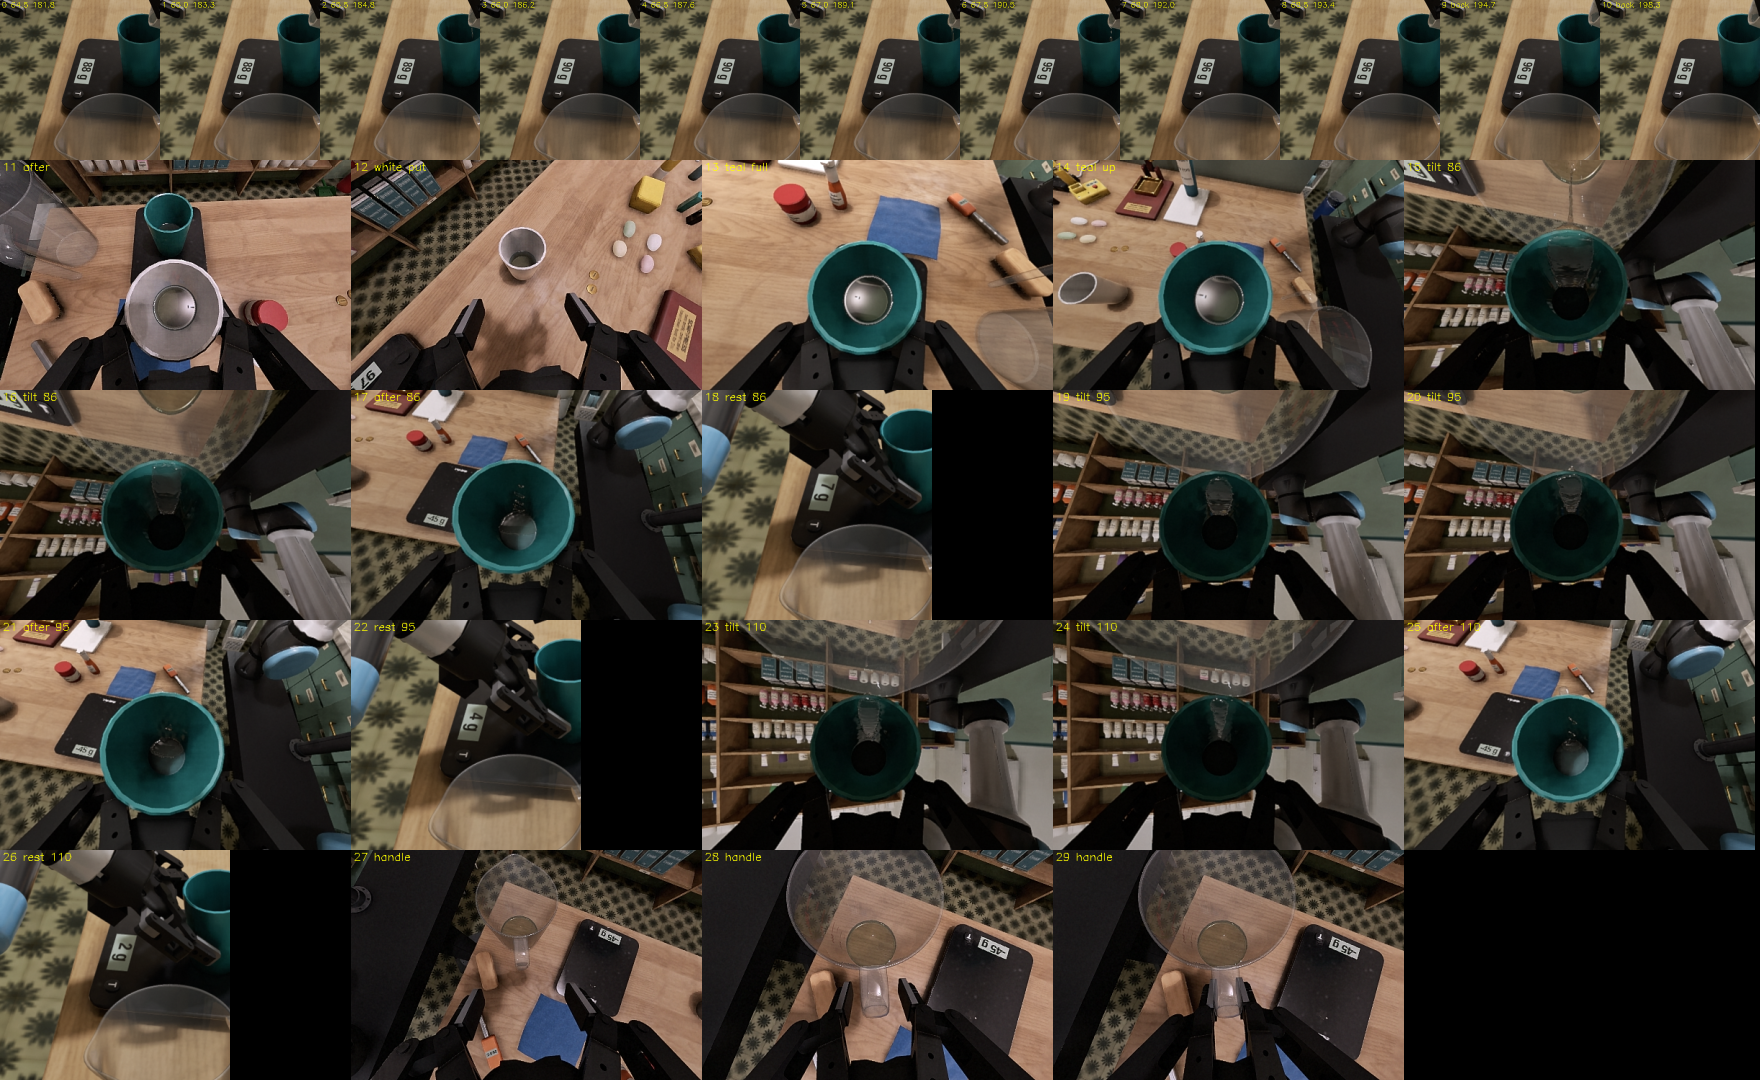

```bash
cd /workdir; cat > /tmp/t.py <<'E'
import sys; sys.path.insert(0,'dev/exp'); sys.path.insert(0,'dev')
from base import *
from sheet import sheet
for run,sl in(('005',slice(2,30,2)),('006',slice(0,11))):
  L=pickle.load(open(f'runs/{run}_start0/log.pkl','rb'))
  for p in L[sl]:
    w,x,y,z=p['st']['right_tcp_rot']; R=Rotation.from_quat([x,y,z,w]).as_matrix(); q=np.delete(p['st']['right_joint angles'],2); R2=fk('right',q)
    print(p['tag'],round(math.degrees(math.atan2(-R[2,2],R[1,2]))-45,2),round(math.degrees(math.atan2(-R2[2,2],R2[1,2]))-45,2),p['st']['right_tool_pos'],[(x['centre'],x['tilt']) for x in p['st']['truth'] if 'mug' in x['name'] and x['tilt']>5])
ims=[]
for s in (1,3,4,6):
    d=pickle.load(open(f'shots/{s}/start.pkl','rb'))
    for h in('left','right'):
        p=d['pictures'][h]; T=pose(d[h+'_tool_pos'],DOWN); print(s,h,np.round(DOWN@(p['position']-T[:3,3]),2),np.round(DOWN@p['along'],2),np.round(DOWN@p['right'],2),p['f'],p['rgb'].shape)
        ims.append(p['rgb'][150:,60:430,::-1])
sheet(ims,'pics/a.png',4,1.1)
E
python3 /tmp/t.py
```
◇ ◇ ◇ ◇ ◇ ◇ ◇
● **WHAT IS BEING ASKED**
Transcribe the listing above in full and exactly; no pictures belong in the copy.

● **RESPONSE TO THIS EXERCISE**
```bash
cd /workdir; cat > /tmp/t.py <<'E'
import sys; sys.path.insert(0,'dev/exp'); sys.path.insert(0,'dev')
from base import *
from sheet import sheet
for run,sl in(('005',slice(2,30,2)),('006',slice(0,11))):
  L=pickle.load(open(f'runs/{run}_start0/log.pkl','rb'))
  for p in L[sl]:
    w,x,y,z=p['st']['right_tcp_rot']; R=Rotation.from_quat([x,y,z,w]).as_matrix(); q=np.delete(p['st']['right_joint angles'],2); R2=fk('right',q)
    print(p['tag'],round(math.degrees(math.atan2(-R[2,2],R[1,2]))-45,2),round(math.degrees(math.atan2(-R2[2,2],R2[1,2]))-45,2),p['st']['right_tool_pos'],[(x['centre'],x['tilt']) for x in p['st']['truth'] if 'mug' in x['name'] and x['tilt']>5])
ims=[]
for s in (1,3,4,6):
    d=pickle.load(open(f'shots/{s}/start.pkl','rb'))
    for h in('left','right'):
        p=d['pictures'][h]; T=pose(d[h+'_tool_pos'],DOWN); print(s,h,np.round(DOWN@(p['position']-T[:3,3]),2),np.round(DOWN@p['along'],2),np.round(DOWN@p['right'],2),p['f'],p['rgb'].shape)
        ims.append(p['rgb'][150:,60:430,::-1])
sheet(ims,'pics/a.png',4,1.1)
E
python3 /tmp/t.py
```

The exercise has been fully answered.